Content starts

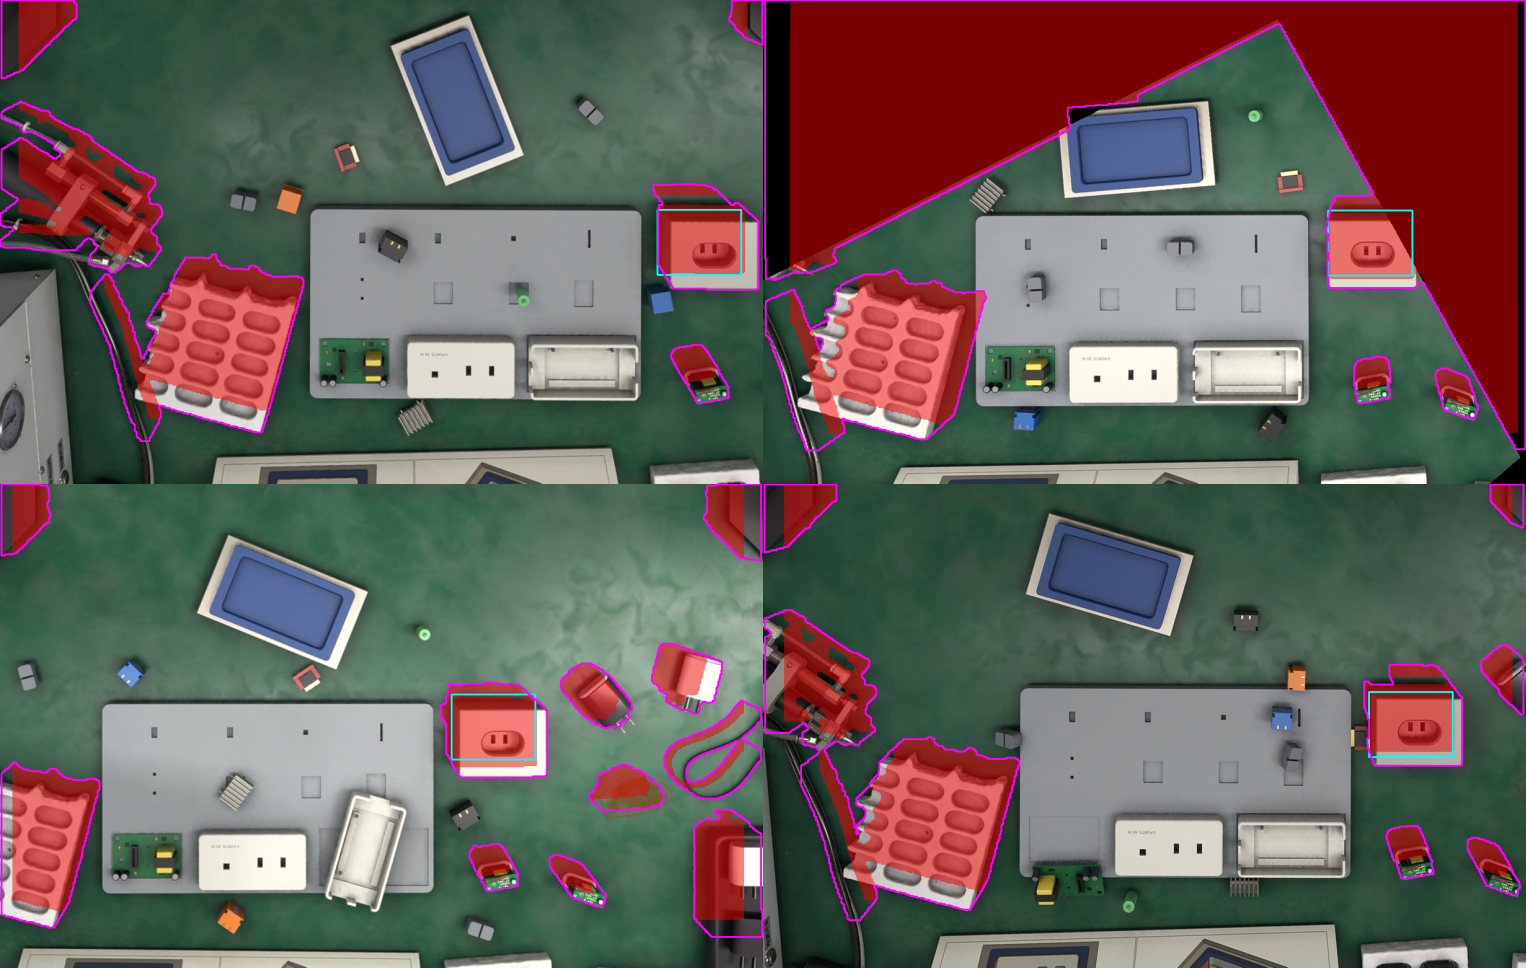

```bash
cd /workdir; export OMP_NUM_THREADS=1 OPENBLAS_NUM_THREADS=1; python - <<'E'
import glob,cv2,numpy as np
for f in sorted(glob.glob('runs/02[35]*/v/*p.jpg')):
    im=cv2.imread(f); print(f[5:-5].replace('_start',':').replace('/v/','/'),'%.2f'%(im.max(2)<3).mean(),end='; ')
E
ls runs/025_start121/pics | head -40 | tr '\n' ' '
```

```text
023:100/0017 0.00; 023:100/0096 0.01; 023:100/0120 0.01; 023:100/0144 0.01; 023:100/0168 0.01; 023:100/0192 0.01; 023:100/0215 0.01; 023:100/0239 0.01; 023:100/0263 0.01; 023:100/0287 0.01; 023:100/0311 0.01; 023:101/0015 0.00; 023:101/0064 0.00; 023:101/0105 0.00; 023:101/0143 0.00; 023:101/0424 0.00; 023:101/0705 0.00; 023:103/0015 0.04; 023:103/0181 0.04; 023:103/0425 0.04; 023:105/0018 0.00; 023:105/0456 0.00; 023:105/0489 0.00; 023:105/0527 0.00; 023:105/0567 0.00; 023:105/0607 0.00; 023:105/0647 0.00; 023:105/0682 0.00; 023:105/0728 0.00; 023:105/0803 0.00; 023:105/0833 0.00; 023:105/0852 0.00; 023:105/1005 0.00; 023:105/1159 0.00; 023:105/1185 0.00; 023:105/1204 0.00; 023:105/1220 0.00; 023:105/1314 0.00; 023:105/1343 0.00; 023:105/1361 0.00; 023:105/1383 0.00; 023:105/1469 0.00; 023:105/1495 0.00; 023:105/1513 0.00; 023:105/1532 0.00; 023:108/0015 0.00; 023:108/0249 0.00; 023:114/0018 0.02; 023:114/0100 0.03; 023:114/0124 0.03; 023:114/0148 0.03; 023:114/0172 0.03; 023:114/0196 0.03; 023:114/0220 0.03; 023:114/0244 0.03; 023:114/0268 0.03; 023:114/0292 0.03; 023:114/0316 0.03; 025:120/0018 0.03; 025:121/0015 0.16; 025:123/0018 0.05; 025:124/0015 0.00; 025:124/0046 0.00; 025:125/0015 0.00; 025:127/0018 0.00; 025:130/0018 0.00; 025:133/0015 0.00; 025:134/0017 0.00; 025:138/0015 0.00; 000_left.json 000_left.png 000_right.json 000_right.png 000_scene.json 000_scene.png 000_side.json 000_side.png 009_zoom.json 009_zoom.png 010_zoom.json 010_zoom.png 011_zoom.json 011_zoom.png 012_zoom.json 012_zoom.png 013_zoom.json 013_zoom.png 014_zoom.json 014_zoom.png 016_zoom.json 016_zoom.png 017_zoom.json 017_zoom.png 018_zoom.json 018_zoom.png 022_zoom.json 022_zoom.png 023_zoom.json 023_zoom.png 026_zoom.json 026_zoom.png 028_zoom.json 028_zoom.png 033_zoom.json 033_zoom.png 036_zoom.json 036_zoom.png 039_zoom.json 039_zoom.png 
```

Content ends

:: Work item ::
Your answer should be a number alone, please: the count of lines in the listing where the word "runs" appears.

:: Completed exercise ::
2